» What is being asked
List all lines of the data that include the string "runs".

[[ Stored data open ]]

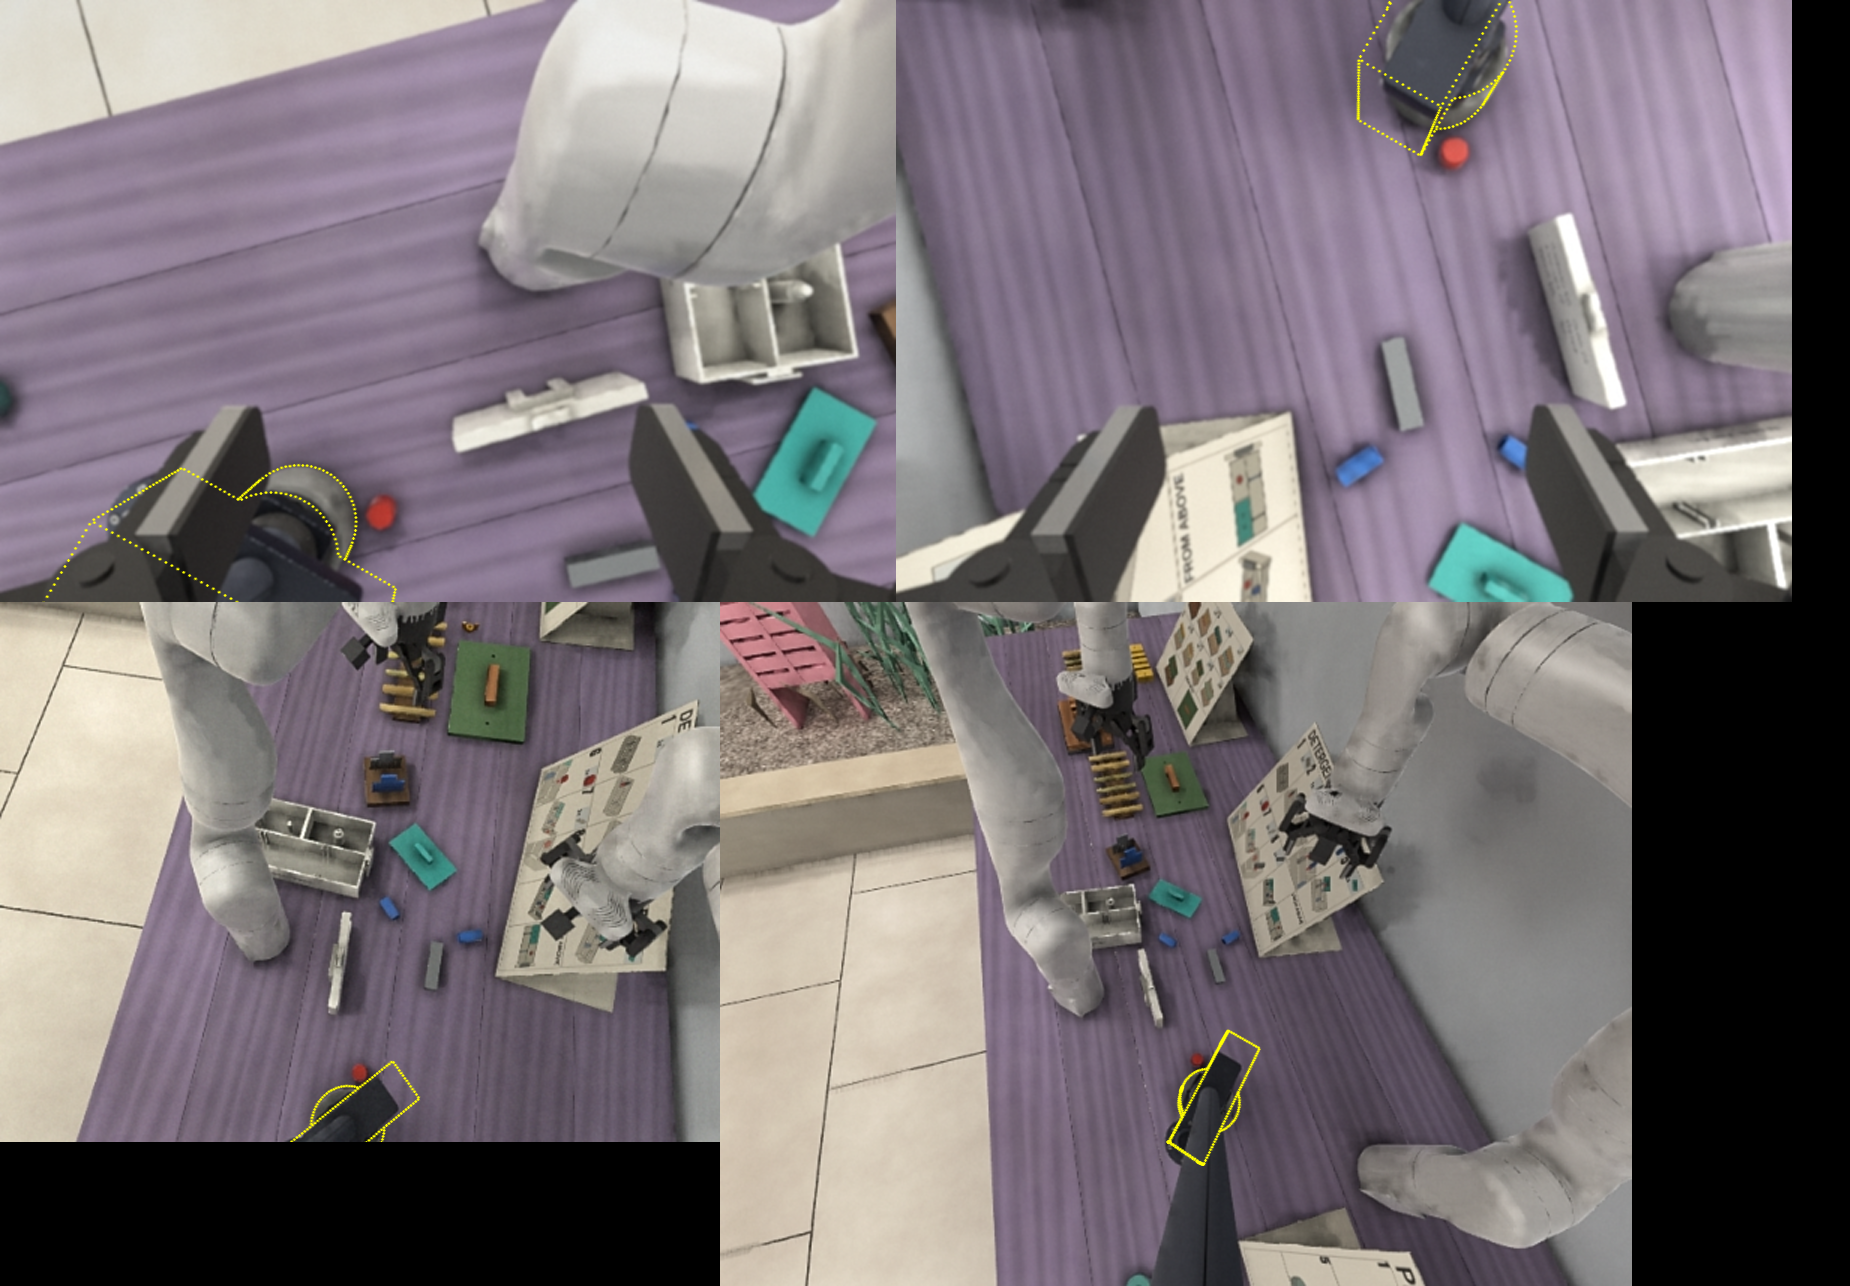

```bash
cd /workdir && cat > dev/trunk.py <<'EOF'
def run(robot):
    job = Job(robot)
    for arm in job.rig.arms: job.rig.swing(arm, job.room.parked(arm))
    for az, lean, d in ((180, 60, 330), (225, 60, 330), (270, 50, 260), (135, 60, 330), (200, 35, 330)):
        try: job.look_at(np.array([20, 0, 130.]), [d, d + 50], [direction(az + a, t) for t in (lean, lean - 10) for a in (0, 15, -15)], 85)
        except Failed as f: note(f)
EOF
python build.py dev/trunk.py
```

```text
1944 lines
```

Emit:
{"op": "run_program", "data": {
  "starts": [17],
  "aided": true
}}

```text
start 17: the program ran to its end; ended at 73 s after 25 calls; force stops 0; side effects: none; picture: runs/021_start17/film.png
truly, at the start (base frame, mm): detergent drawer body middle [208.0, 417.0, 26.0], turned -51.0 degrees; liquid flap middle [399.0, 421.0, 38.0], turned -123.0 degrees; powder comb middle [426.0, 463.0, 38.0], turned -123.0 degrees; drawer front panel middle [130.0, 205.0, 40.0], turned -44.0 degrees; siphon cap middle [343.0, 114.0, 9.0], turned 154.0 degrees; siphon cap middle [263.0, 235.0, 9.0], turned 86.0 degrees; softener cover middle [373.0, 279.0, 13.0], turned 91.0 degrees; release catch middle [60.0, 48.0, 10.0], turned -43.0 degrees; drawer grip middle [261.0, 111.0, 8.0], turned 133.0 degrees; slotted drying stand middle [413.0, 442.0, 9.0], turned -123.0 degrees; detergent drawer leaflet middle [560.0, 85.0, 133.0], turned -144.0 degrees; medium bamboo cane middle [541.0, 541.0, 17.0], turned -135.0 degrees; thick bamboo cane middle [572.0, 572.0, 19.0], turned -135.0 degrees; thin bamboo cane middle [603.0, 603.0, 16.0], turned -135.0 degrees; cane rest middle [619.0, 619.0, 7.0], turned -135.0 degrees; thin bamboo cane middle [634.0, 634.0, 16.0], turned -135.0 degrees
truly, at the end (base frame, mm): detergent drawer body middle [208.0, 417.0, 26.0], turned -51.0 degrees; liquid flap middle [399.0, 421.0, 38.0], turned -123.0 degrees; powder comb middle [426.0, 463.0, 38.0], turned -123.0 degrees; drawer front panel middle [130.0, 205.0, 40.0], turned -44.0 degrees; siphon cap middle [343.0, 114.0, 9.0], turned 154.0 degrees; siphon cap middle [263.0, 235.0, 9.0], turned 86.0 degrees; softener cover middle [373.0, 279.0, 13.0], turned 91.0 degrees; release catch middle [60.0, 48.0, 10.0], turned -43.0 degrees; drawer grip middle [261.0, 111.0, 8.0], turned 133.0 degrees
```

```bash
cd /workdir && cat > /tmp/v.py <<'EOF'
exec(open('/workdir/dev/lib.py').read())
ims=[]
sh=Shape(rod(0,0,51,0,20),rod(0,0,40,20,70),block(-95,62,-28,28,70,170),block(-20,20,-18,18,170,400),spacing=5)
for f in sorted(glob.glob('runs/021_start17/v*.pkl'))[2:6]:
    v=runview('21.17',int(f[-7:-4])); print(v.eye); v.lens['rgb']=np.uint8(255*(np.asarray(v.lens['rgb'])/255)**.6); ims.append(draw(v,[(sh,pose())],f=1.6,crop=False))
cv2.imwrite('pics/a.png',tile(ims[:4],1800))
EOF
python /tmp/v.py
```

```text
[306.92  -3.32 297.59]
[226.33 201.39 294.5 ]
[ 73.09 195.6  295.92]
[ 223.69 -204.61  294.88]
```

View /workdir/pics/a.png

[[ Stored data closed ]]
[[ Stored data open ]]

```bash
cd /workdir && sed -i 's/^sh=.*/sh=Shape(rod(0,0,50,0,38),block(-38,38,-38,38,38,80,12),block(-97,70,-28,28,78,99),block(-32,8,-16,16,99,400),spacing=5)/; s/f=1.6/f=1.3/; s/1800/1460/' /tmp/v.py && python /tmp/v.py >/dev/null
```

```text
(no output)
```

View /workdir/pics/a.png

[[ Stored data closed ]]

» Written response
start 17: the program ran to its end; ended at 73 s after 25 calls; force stops 0; side effects: none; picture: runs/021_start17/film.png
for f in sorted(glob.glob('runs/021_start17/v*.pkl'))[2:6]:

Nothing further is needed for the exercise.